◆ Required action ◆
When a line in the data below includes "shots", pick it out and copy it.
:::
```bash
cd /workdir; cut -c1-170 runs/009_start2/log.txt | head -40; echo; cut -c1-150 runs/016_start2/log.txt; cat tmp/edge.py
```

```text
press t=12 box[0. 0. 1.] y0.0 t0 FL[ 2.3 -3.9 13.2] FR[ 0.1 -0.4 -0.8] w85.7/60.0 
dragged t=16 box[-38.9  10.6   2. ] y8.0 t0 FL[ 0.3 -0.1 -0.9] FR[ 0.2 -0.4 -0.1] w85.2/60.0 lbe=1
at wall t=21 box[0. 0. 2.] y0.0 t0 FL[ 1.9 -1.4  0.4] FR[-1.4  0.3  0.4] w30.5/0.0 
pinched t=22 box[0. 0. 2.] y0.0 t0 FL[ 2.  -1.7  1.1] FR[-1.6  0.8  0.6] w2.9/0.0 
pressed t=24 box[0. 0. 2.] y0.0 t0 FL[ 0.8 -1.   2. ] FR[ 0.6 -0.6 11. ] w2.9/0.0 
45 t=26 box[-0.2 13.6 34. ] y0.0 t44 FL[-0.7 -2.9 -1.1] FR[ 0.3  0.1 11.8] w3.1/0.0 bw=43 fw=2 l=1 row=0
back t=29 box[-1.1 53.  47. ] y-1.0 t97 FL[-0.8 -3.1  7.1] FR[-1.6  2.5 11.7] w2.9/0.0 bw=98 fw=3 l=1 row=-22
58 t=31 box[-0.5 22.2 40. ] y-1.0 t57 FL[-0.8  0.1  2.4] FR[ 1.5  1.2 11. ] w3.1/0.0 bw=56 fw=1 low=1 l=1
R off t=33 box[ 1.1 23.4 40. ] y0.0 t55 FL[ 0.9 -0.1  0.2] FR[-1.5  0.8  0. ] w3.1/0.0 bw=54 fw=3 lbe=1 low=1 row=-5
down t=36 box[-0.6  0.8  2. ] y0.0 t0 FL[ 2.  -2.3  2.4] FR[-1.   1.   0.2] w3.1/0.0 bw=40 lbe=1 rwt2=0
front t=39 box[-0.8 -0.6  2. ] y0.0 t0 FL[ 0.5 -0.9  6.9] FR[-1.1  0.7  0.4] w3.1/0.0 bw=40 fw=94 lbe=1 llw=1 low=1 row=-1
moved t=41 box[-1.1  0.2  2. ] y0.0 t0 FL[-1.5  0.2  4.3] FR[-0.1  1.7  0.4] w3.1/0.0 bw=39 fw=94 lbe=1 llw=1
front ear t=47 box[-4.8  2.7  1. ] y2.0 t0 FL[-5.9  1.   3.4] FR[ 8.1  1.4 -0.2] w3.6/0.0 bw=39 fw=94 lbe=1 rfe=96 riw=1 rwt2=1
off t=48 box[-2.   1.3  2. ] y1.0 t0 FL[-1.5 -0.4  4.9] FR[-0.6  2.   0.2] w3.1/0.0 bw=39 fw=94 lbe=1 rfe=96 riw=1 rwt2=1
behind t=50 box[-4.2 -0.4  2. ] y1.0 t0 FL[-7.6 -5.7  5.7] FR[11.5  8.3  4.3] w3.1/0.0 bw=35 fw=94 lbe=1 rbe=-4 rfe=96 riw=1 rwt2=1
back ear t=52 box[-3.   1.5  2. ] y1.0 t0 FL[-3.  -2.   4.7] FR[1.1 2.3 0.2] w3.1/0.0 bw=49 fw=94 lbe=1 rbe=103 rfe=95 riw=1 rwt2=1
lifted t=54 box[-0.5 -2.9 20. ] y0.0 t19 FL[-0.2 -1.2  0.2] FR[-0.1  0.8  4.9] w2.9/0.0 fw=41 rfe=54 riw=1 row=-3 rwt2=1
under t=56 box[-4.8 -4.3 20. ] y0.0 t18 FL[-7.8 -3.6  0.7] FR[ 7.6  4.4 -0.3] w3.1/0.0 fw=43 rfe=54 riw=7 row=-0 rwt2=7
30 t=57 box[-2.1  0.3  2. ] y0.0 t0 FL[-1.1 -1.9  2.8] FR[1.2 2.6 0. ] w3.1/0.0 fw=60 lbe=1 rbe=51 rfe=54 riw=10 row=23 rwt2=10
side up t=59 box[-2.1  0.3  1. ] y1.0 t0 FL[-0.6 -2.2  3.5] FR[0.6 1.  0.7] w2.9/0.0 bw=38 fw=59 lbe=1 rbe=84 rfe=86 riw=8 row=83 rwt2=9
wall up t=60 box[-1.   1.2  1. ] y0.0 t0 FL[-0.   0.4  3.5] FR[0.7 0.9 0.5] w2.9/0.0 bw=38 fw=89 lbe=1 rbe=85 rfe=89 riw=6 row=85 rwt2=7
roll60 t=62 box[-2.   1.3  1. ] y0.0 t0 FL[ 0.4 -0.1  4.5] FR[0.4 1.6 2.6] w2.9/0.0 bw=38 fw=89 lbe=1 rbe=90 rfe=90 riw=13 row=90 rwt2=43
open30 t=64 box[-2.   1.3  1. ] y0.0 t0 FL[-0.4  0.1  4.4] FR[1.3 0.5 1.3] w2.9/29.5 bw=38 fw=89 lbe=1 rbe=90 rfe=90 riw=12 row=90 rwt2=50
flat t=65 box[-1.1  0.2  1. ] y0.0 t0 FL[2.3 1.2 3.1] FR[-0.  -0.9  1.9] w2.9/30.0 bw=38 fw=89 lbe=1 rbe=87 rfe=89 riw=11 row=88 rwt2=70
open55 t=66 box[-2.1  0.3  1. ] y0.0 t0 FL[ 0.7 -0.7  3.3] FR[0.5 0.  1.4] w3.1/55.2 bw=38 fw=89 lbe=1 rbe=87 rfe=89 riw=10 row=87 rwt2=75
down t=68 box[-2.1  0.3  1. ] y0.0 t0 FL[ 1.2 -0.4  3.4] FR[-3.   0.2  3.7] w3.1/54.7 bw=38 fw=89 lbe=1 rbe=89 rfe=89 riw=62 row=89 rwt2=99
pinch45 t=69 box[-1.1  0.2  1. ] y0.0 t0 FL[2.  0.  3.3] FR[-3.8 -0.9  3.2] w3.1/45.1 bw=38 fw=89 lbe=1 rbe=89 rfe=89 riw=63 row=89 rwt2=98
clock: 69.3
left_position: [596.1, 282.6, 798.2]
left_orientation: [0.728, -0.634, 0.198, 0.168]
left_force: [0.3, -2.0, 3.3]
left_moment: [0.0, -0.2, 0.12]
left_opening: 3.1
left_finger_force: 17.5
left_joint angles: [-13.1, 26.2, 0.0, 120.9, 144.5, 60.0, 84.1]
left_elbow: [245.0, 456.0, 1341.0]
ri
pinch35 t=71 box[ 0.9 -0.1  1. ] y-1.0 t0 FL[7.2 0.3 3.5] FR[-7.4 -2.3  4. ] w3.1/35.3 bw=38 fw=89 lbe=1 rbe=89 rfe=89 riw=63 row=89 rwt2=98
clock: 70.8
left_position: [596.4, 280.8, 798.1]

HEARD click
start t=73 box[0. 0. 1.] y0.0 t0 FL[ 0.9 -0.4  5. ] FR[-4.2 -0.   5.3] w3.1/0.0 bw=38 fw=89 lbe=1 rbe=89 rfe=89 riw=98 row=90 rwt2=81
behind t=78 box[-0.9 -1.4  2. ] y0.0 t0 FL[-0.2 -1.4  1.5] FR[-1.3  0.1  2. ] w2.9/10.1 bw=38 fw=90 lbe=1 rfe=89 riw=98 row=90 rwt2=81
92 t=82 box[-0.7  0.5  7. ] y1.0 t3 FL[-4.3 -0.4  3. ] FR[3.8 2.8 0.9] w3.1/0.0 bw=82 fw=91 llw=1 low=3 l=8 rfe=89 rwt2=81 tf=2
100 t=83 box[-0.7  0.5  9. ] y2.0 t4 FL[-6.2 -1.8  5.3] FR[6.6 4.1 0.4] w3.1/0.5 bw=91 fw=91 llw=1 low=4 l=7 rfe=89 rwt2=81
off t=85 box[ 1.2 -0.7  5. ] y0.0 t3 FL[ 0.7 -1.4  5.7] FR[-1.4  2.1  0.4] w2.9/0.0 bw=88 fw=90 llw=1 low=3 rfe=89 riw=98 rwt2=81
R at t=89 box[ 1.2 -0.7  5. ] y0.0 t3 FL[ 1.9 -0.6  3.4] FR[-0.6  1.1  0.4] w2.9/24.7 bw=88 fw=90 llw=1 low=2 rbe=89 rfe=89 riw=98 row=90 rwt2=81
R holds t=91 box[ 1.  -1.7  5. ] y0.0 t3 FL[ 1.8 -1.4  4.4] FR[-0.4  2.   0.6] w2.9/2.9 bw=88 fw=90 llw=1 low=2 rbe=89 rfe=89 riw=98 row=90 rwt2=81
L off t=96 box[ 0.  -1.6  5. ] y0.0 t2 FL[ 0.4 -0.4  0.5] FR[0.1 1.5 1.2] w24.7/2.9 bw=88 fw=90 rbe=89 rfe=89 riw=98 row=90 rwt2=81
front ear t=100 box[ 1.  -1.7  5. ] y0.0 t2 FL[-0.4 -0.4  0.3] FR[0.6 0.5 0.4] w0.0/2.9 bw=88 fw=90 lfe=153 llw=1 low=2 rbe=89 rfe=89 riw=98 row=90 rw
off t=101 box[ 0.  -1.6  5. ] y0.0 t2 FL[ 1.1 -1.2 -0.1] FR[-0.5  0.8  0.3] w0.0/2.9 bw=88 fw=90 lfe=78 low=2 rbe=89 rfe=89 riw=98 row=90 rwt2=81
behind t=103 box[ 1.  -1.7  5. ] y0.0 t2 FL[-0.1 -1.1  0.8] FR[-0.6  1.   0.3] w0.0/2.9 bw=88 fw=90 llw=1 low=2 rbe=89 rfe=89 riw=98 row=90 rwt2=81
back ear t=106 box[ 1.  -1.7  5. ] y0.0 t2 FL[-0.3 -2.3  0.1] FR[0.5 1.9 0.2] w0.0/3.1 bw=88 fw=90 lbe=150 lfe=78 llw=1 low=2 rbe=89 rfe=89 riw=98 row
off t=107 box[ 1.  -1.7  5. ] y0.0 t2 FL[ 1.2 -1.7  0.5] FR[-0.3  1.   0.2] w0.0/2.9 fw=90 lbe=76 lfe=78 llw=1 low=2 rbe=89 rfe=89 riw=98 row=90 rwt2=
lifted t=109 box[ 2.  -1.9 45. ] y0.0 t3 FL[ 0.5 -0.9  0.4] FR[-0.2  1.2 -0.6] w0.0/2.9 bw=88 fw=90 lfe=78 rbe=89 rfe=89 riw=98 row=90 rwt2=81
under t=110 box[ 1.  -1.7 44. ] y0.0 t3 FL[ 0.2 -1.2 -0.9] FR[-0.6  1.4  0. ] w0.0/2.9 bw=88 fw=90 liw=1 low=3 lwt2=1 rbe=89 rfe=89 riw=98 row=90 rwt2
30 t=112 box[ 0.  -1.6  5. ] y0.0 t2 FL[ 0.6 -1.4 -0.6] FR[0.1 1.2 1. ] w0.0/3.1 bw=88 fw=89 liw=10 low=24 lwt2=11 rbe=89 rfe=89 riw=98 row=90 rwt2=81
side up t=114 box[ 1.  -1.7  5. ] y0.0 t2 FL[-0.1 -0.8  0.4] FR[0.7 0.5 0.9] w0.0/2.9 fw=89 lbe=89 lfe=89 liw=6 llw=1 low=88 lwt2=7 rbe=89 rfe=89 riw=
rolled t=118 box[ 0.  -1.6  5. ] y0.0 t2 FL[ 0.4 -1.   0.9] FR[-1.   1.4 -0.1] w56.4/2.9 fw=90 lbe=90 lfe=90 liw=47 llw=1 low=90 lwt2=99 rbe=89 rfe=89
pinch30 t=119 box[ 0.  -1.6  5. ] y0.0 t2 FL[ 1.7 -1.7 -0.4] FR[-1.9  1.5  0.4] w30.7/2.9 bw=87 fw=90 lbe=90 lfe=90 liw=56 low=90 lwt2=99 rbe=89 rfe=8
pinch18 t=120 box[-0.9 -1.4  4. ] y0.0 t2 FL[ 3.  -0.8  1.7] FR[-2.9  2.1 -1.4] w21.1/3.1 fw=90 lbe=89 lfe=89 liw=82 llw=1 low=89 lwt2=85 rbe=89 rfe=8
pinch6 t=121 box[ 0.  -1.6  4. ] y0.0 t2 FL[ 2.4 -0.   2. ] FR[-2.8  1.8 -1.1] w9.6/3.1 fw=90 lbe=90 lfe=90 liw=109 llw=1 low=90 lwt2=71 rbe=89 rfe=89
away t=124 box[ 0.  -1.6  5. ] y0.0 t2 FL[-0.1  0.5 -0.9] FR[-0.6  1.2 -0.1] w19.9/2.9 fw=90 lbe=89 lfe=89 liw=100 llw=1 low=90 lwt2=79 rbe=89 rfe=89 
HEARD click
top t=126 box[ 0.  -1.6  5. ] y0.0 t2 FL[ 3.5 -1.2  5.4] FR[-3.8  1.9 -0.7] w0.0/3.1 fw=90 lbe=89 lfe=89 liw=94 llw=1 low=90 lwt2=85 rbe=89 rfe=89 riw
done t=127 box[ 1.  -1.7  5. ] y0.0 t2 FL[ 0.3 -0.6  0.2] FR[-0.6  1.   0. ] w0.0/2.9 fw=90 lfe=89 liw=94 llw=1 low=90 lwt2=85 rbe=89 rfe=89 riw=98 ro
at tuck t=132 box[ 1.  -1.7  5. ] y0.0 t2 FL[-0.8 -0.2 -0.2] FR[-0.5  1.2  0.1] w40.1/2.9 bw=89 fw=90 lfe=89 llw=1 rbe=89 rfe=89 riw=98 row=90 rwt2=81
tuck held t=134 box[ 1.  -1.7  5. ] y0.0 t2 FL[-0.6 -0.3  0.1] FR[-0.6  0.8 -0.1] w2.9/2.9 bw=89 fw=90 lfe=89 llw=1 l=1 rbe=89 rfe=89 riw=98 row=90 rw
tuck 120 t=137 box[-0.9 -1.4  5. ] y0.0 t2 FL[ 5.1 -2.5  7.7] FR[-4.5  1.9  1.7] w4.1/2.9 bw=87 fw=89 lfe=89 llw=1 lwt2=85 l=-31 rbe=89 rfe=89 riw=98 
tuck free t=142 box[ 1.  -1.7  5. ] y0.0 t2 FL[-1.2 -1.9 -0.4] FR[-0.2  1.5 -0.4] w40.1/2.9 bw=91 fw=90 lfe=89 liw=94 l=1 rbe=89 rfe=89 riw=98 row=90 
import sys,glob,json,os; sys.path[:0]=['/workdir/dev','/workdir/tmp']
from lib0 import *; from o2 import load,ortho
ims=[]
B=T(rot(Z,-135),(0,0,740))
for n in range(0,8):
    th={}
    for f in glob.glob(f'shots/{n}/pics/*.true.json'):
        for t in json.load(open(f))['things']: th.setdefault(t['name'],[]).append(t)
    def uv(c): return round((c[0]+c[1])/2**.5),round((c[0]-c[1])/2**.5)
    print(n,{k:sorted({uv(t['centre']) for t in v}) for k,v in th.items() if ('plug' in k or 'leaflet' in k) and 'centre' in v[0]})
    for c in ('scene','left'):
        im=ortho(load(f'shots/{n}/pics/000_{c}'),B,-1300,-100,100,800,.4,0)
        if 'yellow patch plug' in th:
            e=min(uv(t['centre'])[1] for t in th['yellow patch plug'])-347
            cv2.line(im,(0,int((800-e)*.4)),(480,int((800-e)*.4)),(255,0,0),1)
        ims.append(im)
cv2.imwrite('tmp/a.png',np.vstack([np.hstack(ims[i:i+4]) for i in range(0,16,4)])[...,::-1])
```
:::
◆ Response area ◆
    for f in glob.glob(f'shots/{n}/pics/*.true.json'):
        im=ortho(load(f'shots/{n}/pics/000_{c}'),B,-1300,-100,100,800,.4,0)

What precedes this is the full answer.